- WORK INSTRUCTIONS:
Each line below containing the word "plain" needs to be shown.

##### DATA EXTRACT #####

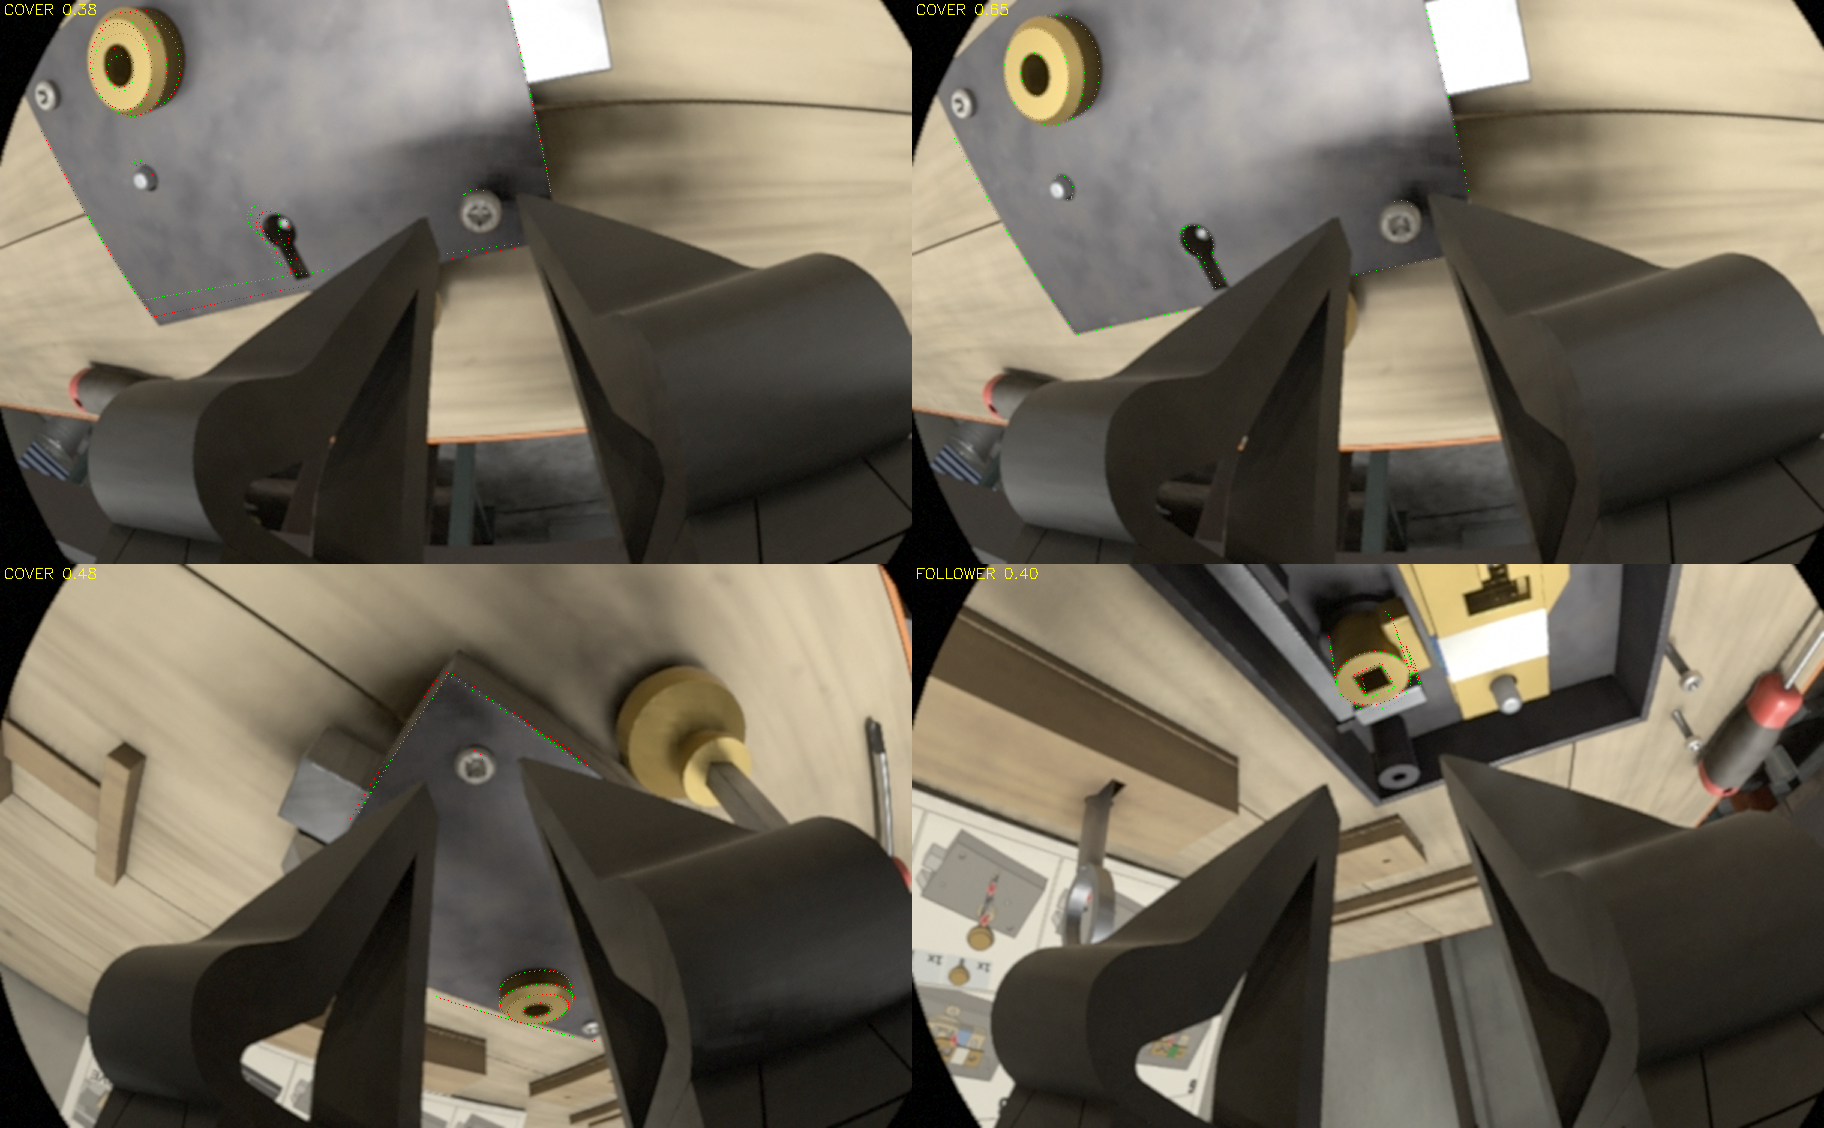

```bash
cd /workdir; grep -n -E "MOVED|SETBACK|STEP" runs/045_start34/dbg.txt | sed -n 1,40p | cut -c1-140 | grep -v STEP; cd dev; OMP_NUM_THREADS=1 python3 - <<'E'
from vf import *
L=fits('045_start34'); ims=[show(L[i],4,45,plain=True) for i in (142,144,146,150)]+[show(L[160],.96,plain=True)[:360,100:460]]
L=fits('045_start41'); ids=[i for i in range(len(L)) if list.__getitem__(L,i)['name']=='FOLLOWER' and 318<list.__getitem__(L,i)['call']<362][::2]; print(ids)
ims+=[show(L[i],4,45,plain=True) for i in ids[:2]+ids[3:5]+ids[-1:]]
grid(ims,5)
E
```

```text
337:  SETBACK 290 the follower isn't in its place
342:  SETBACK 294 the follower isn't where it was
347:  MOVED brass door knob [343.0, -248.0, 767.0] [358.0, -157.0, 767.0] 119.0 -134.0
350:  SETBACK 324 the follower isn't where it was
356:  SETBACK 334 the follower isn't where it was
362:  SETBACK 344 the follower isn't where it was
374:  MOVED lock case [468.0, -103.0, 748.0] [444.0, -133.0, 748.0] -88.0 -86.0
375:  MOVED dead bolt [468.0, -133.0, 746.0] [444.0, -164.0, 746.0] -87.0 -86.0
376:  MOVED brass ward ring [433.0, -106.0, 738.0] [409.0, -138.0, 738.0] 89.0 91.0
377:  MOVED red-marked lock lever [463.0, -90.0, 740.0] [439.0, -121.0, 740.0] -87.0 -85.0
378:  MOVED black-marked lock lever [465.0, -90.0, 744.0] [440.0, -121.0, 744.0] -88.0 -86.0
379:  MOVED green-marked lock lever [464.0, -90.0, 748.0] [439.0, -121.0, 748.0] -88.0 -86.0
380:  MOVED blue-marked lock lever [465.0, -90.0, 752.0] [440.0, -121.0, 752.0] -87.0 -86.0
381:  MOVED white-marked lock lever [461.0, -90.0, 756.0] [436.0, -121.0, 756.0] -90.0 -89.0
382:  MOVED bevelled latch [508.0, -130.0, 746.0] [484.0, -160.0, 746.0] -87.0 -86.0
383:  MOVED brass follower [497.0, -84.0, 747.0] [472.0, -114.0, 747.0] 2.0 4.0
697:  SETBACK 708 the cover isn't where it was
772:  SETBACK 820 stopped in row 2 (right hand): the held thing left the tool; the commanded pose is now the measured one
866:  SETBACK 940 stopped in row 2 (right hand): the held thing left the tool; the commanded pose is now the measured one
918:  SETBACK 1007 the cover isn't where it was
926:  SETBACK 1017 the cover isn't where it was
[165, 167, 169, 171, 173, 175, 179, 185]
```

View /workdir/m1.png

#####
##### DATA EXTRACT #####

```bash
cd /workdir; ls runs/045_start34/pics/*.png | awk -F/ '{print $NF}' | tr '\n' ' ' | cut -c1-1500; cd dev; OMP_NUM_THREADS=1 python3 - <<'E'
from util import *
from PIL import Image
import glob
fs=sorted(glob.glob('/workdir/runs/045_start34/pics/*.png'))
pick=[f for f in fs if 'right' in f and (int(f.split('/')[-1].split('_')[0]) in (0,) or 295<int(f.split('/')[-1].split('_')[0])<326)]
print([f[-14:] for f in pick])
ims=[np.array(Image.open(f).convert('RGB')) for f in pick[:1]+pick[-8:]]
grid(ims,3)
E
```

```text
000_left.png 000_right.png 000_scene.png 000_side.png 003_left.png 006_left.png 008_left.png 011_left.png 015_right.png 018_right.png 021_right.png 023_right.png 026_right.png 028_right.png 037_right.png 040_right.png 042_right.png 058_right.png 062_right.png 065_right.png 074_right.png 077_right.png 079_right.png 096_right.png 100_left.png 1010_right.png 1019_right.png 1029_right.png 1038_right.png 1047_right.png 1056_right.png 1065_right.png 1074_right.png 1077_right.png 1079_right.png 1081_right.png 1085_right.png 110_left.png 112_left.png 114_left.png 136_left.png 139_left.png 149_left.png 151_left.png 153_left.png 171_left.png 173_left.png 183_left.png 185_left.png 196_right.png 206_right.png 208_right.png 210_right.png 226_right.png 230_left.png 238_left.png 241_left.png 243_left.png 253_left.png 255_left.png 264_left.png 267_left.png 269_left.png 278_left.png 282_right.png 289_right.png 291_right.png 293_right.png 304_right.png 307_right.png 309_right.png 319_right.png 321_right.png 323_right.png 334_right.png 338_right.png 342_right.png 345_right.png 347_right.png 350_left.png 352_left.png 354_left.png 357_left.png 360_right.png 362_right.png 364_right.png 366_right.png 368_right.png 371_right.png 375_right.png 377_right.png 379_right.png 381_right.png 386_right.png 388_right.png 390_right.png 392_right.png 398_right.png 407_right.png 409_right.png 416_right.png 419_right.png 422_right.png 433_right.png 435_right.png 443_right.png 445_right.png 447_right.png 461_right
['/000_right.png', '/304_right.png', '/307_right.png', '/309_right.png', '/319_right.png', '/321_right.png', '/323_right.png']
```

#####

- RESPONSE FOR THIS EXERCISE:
L=fits('045_start34'); ims=[show(L[i],4,45,plain=True) for i in (142,144,146,150)]+[show(L[160],.96,plain=True)[:360,100:460]]
ims+=[show(L[i],4,45,plain=True) for i in ids[:2]+ids[3:5]+ids[-1:]]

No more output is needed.